Independent Chinese documentary itself, whose accessibility and circulation is not controlled by its creator, is “supervised” by the authority. The alternative documentary is trapped in power relations, constantly challenging and being challenged by the authority. The writing of modern history, as the prerogative of the state, banishes subjective storytelling and eliminates the dangers of otherness. It disguises the fragmentation and incoherence of history with a fictional linear, progressive timeline.

Hu Jie’s intentional use of archival footage of the Anti-Rightist Movement and the Cultural Revolution in both films can be interpreted as a critique of this petrified historiology. The cheerful and heroic tone in the official footage sounds comfortably ironic when juxtaposed with the heartrending stories of Lin Zhao and Bian Zhongyu, since it was precisely these “celebrated events” that engendered such tragedies.

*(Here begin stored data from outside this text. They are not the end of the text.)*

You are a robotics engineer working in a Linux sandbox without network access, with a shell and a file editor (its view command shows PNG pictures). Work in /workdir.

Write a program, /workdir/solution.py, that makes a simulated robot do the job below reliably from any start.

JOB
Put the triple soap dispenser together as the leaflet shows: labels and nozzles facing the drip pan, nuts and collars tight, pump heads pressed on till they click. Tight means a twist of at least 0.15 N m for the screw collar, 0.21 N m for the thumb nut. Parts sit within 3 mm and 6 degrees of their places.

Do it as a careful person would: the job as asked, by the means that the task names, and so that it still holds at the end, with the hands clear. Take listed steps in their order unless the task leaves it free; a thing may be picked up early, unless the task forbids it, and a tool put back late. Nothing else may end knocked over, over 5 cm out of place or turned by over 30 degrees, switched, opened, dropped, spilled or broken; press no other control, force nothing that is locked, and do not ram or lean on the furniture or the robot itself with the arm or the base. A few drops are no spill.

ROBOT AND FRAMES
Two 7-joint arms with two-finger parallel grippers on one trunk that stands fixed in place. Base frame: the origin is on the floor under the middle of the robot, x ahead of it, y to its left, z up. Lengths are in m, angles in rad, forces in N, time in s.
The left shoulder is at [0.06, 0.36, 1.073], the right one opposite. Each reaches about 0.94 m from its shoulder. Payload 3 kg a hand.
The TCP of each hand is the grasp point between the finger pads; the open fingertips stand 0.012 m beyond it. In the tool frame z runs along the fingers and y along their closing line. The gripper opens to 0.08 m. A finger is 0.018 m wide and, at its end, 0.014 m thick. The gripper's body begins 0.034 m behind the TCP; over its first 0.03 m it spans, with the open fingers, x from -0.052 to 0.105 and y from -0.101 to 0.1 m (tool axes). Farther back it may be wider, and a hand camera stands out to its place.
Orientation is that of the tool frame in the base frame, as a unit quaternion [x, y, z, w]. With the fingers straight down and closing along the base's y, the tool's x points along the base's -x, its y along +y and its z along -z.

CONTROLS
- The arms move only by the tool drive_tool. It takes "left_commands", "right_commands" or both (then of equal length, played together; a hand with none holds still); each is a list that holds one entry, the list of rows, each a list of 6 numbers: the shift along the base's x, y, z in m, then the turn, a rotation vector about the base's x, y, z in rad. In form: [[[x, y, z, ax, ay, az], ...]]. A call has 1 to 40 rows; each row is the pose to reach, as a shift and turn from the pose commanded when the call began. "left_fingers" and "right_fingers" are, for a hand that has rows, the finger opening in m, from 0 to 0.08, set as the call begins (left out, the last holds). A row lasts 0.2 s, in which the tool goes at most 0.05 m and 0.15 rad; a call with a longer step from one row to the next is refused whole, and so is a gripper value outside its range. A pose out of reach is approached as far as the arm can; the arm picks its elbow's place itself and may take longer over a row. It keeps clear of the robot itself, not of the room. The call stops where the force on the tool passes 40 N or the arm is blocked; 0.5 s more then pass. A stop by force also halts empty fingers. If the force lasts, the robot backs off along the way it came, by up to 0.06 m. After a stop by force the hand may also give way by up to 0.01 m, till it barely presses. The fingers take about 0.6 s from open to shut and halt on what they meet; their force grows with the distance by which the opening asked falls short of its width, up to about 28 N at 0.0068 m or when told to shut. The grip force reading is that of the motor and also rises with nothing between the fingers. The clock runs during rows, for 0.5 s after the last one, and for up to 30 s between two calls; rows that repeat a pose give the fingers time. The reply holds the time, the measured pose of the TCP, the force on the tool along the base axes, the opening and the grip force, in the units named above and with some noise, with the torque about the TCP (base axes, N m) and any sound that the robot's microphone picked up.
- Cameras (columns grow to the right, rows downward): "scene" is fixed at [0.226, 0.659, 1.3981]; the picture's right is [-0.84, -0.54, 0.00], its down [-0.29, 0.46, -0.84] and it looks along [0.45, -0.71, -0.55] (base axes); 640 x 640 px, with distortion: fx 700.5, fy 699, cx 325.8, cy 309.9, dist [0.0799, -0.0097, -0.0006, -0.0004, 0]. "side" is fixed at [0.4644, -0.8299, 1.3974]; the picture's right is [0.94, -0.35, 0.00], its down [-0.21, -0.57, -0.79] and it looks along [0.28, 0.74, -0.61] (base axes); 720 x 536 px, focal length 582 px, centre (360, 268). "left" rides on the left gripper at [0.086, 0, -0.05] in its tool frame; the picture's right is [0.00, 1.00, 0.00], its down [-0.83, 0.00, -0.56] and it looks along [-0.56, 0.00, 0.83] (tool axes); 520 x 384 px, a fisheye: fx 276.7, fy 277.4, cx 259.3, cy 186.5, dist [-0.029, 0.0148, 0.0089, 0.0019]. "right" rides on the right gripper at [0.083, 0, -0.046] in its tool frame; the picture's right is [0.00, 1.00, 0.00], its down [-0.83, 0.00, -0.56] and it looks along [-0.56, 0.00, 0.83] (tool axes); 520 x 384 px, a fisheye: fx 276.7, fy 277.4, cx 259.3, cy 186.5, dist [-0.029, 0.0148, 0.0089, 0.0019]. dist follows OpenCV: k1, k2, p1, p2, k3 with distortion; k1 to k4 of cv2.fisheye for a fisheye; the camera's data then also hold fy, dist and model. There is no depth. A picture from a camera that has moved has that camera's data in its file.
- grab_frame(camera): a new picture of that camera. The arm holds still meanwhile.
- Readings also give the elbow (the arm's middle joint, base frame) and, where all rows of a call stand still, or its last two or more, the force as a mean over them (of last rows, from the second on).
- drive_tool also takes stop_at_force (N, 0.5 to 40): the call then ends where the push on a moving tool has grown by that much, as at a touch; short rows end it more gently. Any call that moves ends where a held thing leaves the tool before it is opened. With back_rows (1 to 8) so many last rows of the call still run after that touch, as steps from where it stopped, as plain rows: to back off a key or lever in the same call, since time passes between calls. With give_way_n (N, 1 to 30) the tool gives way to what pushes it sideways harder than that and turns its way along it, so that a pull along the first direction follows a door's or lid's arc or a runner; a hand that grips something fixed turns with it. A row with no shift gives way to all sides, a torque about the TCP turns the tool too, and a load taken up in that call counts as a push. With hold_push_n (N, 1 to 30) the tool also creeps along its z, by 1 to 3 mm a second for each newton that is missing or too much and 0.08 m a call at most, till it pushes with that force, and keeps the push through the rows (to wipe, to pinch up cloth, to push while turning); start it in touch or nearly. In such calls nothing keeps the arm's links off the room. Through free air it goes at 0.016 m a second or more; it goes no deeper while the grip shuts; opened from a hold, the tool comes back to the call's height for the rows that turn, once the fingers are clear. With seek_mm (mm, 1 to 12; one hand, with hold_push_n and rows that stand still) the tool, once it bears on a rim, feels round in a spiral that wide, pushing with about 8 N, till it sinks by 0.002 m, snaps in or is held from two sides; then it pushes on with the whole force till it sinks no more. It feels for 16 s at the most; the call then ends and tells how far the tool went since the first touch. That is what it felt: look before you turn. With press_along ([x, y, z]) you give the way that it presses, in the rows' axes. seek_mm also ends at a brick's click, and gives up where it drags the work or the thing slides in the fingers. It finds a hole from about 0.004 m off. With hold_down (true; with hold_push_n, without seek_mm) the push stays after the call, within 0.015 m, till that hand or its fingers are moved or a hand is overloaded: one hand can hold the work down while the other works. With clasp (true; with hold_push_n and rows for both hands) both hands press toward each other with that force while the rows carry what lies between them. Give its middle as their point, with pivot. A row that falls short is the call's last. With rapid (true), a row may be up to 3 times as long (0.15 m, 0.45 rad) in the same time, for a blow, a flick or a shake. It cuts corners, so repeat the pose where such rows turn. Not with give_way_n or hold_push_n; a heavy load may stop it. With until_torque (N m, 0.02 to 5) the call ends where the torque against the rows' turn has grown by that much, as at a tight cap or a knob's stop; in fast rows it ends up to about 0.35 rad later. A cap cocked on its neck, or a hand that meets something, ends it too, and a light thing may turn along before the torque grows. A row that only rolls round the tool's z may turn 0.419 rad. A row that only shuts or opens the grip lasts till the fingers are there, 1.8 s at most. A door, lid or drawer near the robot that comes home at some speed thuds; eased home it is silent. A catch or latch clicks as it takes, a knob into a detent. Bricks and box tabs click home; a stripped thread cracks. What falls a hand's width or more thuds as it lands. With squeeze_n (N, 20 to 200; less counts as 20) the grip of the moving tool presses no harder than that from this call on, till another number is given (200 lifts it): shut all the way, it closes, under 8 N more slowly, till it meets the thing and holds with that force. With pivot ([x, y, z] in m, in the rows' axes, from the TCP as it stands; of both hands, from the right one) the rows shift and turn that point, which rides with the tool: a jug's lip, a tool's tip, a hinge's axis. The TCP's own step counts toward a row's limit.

The interview is the primary method applied by Hu to tell the story of Lin Zhao and Wang’s wife Bian Zhongyun. The recording of testimony turns their private remembrance into a visual archive of people recollecting their memory. The past should not be viewed as static and separated from the present; rather it is always in dialectical dialogue with the present. What people thought and said about Lin Zhao at the moment of today’s recording may be vastly different to what they might have said ten or twenty years ago. The content of interviews also tells us the story of a person through their facial expressions, tone and mood. Pity, fear, anger, melancholy, all these deep and complex feelings are missing in the standardized official footage. History is not petrified in the dusty archives; it is alive in people’s memory and lived experience today.

Lin Zhao’s ‘vilification’ of the Communist Party and her dream of a democratic society were actually very insightful – she was one of very few people who remained clear-headed. Wang Jingyao lives in a time in which a whole society is trying to forget its past. He is not simply addicted to the traumatic past but firmly holds onto his dream for the future. So the alternative archive is also a site for potential change, stored with hope._

This article was first printed in the Norwegian film magazine WUXIA.